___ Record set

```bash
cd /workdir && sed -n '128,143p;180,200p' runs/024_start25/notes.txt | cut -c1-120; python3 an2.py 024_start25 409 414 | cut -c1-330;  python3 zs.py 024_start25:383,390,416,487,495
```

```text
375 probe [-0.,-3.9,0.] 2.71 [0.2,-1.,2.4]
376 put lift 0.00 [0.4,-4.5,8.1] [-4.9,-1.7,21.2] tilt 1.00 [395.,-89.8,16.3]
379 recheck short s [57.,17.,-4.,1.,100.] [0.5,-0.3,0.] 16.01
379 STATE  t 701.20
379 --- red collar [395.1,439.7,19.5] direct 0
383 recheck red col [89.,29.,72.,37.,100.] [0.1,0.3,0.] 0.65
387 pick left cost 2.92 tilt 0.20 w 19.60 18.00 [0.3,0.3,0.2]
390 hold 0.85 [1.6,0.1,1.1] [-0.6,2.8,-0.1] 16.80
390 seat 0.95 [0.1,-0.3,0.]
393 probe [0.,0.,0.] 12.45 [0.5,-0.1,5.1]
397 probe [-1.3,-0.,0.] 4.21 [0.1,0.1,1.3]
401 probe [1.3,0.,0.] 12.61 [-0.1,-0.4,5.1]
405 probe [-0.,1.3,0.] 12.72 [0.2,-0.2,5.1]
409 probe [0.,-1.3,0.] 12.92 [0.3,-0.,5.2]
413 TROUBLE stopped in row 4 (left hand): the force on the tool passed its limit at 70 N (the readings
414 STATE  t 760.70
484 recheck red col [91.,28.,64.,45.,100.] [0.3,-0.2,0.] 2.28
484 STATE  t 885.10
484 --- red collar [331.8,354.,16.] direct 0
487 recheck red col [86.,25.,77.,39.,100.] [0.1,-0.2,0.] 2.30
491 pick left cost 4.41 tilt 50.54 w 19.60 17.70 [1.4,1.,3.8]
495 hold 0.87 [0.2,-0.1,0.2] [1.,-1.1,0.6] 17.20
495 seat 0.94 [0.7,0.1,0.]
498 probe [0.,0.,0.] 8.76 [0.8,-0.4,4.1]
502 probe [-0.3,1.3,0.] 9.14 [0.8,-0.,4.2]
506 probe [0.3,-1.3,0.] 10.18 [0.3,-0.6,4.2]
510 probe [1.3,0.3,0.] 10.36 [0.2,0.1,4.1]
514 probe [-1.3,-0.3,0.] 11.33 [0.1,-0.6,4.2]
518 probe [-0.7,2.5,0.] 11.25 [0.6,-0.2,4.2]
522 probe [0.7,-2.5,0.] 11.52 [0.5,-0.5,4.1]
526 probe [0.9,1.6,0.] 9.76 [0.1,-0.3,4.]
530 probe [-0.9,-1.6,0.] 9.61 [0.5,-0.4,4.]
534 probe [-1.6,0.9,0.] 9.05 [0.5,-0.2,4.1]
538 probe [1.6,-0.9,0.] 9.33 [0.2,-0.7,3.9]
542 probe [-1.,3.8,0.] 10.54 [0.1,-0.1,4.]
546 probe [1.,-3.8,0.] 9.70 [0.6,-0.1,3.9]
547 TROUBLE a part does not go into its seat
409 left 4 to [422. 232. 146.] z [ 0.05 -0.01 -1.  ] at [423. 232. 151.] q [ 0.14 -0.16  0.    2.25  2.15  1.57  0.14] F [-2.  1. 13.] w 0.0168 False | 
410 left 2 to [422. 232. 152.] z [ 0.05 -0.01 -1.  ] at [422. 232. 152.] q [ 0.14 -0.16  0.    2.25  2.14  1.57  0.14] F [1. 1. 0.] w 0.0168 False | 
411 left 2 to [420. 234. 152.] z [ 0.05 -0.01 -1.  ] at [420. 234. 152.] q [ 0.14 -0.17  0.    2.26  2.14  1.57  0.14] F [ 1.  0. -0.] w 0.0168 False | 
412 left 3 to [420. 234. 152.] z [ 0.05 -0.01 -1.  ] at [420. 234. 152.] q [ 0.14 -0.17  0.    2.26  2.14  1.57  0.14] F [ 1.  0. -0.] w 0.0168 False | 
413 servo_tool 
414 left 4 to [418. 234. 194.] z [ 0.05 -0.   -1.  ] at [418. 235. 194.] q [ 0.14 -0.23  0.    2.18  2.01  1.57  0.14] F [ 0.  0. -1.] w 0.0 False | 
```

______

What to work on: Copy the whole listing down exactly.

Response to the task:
```bash
cd /workdir && sed -n '128,143p;180,200p' runs/024_start25/notes.txt | cut -c1-120; python3 an2.py 024_start25 409 414 | cut -c1-330;  python3 zs.py 024_start25:383,390,416,487,495
```

```text
375 probe [-0.,-3.9,0.] 2.71 [0.2,-1.,2.4]
376 put lift 0.00 [0.4,-4.5,8.1] [-4.9,-1.7,21.2] tilt 1.00 [395.,-89.8,16.3]
379 recheck short s [57.,17.,-4.,1.,100.] [0.5,-0.3,0.] 16.01
379 STATE  t 701.20
379 --- red collar [395.1,439.7,19.5] direct 0
383 recheck red col [89.,29.,72.,37.,100.] [0.1,0.3,0.] 0.65
387 pick left cost 2.92 tilt 0.20 w 19.60 18.00 [0.3,0.3,0.2]
390 hold 0.85 [1.6,0.1,1.1] [-0.6,2.8,-0.1] 16.80
390 seat 0.95 [0.1,-0.3,0.]
393 probe [0.,0.,0.] 12.45 [0.5,-0.1,5.1]
397 probe [-1.3,-0.,0.] 4.21 [0.1,0.1,1.3]
401 probe [1.3,0.,0.] 12.61 [-0.1,-0.4,5.1]
405 probe [-0.,1.3,0.] 12.72 [0.2,-0.2,5.1]
409 probe [0.,-1.3,0.] 12.92 [0.3,-0.,5.2]
413 TROUBLE stopped in row 4 (left hand): the force on the tool passed its limit at 70 N (the readings
414 STATE  t 760.70
484 recheck red col [91.,28.,64.,45.,100.] [0.3,-0.2,0.] 2.28
484 STATE  t 885.10
484 --- red collar [331.8,354.,16.] direct 0
487 recheck red col [86.,25.,77.,39.,100.] [0.1,-0.2,0.] 2.30
491 pick left cost 4.41 tilt 50.54 w 19.60 17.70 [1.4,1.,3.8]
495 hold 0.87 [0.2,-0.1,0.2] [1.,-1.1,0.6] 17.20
495 seat 0.94 [0.7,0.1,0.]
498 probe [0.,0.,0.] 8.76 [0.8,-0.4,4.1]
502 probe [-0.3,1.3,0.] 9.14 [0.8,-0.,4.2]
506 probe [0.3,-1.3,0.] 10.18 [0.3,-0.6,4.2]
510 probe [1.3,0.3,0.] 10.36 [0.2,0.1,4.1]
514 probe [-1.3,-0.3,0.] 11.33 [0.1,-0.6,4.2]
518 probe [-0.7,2.5,0.] 11.25 [0.6,-0.2,4.2]
522 probe [0.7,-2.5,0.] 11.52 [0.5,-0.5,4.1]
526 probe [0.9,1.6,0.] 9.76 [0.1,-0.3,4.]
530 probe [-0.9,-1.6,0.] 9.61 [0.5,-0.4,4.]
534 probe [-1.6,0.9,0.] 9.05 [0.5,-0.2,4.1]
538 probe [1.6,-0.9,0.] 9.33 [0.2,-0.7,3.9]
542 probe [-1.,3.8,0.] 10.54 [0.1,-0.1,4.]
546 probe [1.,-3.8,0.] 9.70 [0.6,-0.1,3.9]
547 TROUBLE a part does not go into its seat
409 left 4 to [422. 232. 146.] z [ 0.05 -0.01 -1.  ] at [423. 232. 151.] q [ 0.14 -0.16  0.    2.25  2.15  1.57  0.14] F [-2.  1. 13.] w 0.0168 False | 
410 left 2 to [422. 232. 152.] z [ 0.05 -0.01 -1.  ] at [422. 232. 152.] q [ 0.14 -0.16  0.    2.25  2.14  1.57  0.14] F [1. 1. 0.] w 0.0168 False | 
411 left 2 to [420. 234. 152.] z [ 0.05 -0.01 -1.  ] at [420. 234. 152.] q [ 0.14 -0.17  0.    2.26  2.14  1.57  0.14] F [ 1.  0. -0.] w 0.0168 False | 
412 left 3 to [420. 234. 152.] z [ 0.05 -0.01 -1.  ] at [420. 234. 152.] q [ 0.14 -0.17  0.    2.26  2.14  1.57  0.14] F [ 1.  0. -0.] w 0.0168 False | 
413 servo_tool 
414 left 4 to [418. 234. 194.] z [ 0.05 -0.   -1.  ] at [418. 235. 194.] q [ 0.14 -0.23  0.    2.18  2.01  1.57  0.14] F [ 0.  0. -1.] w 0.0 False | 
```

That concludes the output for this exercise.